WDTZ-LP
- Delhi Township, Ohio; United States;
- Broadcast area: Western Cincinnati, Ohio; far northern Boone and Kenton County, Kentucky
- Frequency: 98.1 MHz
- Branding: Z 98

Programming
- Format: mostly '80s with some '70s & ‘90s hits (some programs feature '50s-'70s oldies)

Ownership
- Owner: Delhi Public Radio, Inc

History
- First air date: June 30, 2014
- Call sign meaning: We're Delhi Township's Z 98

Technical information
- Licensing authority: FCC
- Facility ID: 192655
- Class: L1
- ERP: 32 watts
- HAAT: 170.6 feet

Links
- Public license information: LMS
- Webcast: http://www.z98fm.com/#!/page_AUDIO
- Website: http://www.z98fm.com

= WDTZ-LP =

WDTZ-LP, better known by its brand name Z 98, is a low power FM radio station in the Cincinnati, Ohio market. It broadcasts mostly a '80s-based hit music format but has recently begun playing occasional ’70s & ’90s music. It is owned by Delhi Public Radio, Inc.
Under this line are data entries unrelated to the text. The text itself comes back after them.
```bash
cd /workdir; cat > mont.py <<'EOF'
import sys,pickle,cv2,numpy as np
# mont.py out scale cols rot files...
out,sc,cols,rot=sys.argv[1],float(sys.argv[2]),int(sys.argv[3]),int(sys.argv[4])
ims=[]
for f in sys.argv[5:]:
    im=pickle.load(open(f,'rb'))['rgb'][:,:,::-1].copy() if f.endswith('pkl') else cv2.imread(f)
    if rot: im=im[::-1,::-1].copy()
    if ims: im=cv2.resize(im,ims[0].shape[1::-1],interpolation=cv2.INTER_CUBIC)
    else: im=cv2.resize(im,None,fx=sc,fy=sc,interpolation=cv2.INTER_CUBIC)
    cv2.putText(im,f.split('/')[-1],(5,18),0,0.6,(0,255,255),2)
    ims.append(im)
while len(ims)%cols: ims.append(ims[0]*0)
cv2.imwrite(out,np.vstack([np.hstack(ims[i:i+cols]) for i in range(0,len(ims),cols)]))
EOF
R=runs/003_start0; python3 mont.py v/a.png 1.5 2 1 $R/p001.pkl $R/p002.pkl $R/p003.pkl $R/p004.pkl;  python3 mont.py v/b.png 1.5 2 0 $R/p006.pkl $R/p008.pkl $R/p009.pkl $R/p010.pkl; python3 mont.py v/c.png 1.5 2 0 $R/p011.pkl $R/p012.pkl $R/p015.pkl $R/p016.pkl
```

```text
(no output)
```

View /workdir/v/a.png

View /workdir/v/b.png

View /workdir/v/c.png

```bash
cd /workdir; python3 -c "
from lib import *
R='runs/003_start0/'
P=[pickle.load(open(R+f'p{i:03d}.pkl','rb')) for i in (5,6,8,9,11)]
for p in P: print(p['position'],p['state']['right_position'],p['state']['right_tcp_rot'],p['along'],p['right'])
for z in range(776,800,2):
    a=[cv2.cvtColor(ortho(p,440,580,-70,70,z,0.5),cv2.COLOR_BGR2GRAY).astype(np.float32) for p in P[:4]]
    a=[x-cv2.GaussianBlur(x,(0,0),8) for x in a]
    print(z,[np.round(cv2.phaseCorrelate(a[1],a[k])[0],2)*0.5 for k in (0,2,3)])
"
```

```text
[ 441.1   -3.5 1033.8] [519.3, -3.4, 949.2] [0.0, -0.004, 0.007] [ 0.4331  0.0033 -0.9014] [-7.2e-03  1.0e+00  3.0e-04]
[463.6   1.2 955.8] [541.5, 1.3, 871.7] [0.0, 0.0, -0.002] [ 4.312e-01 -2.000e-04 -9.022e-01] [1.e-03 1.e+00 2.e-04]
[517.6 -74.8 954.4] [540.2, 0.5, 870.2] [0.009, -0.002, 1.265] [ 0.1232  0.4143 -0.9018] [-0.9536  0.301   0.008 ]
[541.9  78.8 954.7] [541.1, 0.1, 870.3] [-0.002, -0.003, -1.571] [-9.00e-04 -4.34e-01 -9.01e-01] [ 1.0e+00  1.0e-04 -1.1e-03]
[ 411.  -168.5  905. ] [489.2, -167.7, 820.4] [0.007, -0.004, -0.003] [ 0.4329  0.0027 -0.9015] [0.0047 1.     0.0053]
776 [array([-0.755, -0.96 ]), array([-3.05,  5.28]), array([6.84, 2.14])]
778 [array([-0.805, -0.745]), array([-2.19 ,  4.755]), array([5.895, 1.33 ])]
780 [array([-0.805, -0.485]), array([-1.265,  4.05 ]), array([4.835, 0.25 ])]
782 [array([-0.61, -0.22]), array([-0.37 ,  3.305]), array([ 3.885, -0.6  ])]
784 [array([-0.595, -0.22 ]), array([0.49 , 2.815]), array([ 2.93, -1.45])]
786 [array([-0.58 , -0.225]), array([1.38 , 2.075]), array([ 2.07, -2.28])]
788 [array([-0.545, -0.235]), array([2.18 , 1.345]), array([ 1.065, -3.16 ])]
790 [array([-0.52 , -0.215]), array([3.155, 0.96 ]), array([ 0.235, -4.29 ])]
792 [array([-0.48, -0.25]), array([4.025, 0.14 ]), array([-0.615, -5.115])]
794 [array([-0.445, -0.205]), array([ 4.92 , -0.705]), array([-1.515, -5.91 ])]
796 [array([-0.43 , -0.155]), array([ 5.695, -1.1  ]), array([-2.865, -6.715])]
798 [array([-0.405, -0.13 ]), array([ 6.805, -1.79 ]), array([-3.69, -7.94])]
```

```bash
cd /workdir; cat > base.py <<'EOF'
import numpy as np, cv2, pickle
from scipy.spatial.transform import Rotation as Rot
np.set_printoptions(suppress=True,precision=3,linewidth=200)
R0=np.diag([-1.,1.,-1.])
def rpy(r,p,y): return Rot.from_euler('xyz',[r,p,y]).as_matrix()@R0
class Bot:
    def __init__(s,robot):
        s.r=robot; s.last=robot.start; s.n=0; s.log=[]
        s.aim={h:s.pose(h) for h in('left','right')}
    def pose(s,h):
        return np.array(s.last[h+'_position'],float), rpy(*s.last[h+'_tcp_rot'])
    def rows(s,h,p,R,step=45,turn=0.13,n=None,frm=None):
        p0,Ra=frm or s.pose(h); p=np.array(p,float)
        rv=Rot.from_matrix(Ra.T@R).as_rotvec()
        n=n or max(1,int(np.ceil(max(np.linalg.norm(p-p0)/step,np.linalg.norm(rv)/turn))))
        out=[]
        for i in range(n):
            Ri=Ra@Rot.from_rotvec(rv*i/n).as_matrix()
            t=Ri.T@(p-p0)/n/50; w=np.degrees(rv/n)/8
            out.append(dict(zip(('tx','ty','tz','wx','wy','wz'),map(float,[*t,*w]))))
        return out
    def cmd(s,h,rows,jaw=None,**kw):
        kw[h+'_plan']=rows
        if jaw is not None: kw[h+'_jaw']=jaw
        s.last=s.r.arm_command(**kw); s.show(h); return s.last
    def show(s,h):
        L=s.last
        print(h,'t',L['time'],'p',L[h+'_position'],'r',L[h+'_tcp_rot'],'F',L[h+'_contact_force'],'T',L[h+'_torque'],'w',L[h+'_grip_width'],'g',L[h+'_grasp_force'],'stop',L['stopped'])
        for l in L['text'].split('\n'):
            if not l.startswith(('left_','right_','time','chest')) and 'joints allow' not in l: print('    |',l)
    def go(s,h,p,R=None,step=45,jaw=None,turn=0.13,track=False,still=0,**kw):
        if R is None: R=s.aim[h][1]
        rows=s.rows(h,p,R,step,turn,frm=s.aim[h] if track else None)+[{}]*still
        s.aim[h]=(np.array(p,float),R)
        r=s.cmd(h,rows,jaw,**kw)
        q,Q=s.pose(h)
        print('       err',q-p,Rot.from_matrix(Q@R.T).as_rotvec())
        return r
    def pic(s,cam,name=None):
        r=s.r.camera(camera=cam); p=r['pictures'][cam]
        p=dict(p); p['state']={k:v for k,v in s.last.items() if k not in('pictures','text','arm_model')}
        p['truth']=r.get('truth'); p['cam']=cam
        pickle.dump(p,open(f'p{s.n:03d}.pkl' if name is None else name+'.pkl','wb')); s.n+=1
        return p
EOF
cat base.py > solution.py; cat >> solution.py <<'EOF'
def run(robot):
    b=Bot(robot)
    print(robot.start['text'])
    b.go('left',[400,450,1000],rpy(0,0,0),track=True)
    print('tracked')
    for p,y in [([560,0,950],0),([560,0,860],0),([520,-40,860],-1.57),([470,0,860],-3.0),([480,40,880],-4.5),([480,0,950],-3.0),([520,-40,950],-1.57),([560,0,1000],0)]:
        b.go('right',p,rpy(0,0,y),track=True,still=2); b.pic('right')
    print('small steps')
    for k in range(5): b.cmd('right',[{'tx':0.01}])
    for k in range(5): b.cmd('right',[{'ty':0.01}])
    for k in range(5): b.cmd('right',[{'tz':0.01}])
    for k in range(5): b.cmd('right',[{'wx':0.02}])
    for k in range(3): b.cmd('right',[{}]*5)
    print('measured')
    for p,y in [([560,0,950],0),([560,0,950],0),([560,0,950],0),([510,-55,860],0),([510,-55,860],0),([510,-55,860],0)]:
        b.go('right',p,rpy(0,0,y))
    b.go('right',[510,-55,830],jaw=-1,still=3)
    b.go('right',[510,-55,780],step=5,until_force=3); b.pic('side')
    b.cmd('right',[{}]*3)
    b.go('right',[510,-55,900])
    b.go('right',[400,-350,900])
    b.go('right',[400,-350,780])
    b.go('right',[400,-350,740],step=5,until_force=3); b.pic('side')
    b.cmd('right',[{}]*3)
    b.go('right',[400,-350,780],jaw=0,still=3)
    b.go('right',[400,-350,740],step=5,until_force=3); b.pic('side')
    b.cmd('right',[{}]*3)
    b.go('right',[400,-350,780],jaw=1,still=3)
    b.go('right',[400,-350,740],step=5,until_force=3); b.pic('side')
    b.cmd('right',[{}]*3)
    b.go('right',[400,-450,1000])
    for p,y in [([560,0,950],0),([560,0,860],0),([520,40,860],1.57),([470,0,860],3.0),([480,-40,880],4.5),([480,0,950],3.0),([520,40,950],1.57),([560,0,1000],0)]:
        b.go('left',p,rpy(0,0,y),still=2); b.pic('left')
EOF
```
WDTZ-LP is a 501(C)(3) non-profit, community station with most programming done by volunteers. As such, it relies on donations to help meet expenses.

==Station history==
In October 2013, Delhi Public Radio applied for the LPFM station on 98.1. They were the only applicant for this license. On February 19, 2014, a construction permit was granted. Equipment testing began the first week of June 2014. Program testing began on June 15, 2014. On June 24, 2014, the station applied to the FCC for their full license to cover the construction permit. On June 30, 2014, the FCC granted the license.

==Format==
In an effort to recreate the sound of a top 40 radio station from the 1980s, WDTZ-LP uses bumpers and jingles that were commonly heard on those stations during that time. The station also tends to play more songs that charted in lower regions of the top 40 chart (and even songs that missed the top 40 chart but charted on the Billboard Hot 100) than most oldies stations rather than playing exclusively gold or recurrent singles.